On Thanksgiving Day, it is cloudy and cold, a steady 35 degrees at the Oceti Sakowin camp, where the largest gathering of Standing Rock protesters have set up camp. The camp is one of many places where protesters and Water Protectors can gather, pray, and protest the seemingly unstoppable march of construction vehicles and the police who protect them. Thanksgiving is a fraught holiday for Native Americans, as they recognize Thanksgiving as a day of mourning. This year, the solemnity of occasion cannot be missed as hundreds of indigenous people and protestors observe Thanksgiving at Standing Rock.

At Oceti Sakowin, several chefs, activists, and other volunteers have arrived to prepare a massive Thanksgiving dinner for Standing Rock protesters, in a volunteer event dubbed the Wopila Feast — Wopila is a Lakota word for thankful. Over 50 volunteers will help cook and feed more than 500 people at the camp. These Thanksgiving volunteers even include actresses Shailene Woodley and Jane Fonda. Judy Wicks, the organizer of the Wopila feast, is an author and local food advocate. Speaking to Civil Eats, Wicks said,

To me, this is about a life-or-death struggle and the native people are on the front lines.
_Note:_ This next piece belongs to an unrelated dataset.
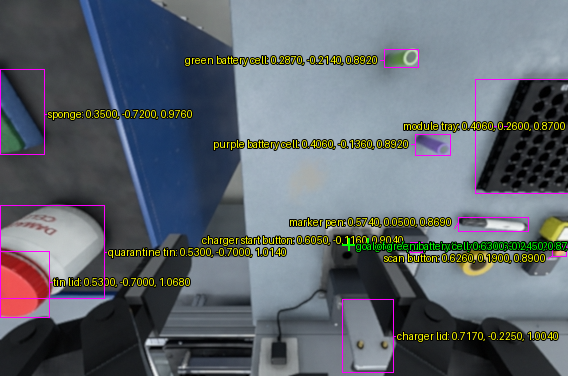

I’m going to honor the values they’re demonstrating—non-violence, cooperation, generosity, respect for mother earth and for others— even in the face of these armed riot police. So bringing them this dinner is a small token of my gratitude.

Still, the irony of the Thanksgiving holiday at Standing Rock is not lost on anyone there or who supports their cause from afar. While images and stories of a Thanksgiving feast might warm the cockles, other images of Thanksgiving at Standing Rock are not so heartwarming. Many protesters are still recovering from violent clashes with law enforcement from the Morton County Sheriff's Department, who fired tear gas, rubber bullets, and water cannons at protesters in freezing temperatures on Sunday night. Warning: Some of the images that follow are graphic and may be disturbing.

For some protesters at Standing Rock, they're just thankful to be alive. 21-year-old Standing Rock activist Sophia Wilansky was shot with an unidentified "less-than-lethal" projectile by Morton County police on Sunday — and will most likely lose her arm. Speaking to The Guardian, Wilansky's father Wayne said her daughter underwent eight hours of surgery on Monday, and will require more surgeries that could include amputation: "The best-case scenario is no pain and 10-20% functionality. She’s devastated. She looks at her arm and she cries." A Gofundme that was created to help with Wilansky's medical bills has already raised nearly $350,000.

On Thanksgiving, it's easy for us to settle down in our tryptophan-induced food comas, unbuttoning our jeans, and doze off to the dulcet sounds of Thanksgiving Day football. But for the more than 3,000 protesters at Standing Rock, Thanksgiving is an entirely different matter altogether. From that first Thanksgiving 395 years ago, when the Native Americans helped the Pilgrims survive — to Standing Rock, as Native Americans and activists are shot at with water cannons, tear gas, and rubber bullets: How far we have come as a nation.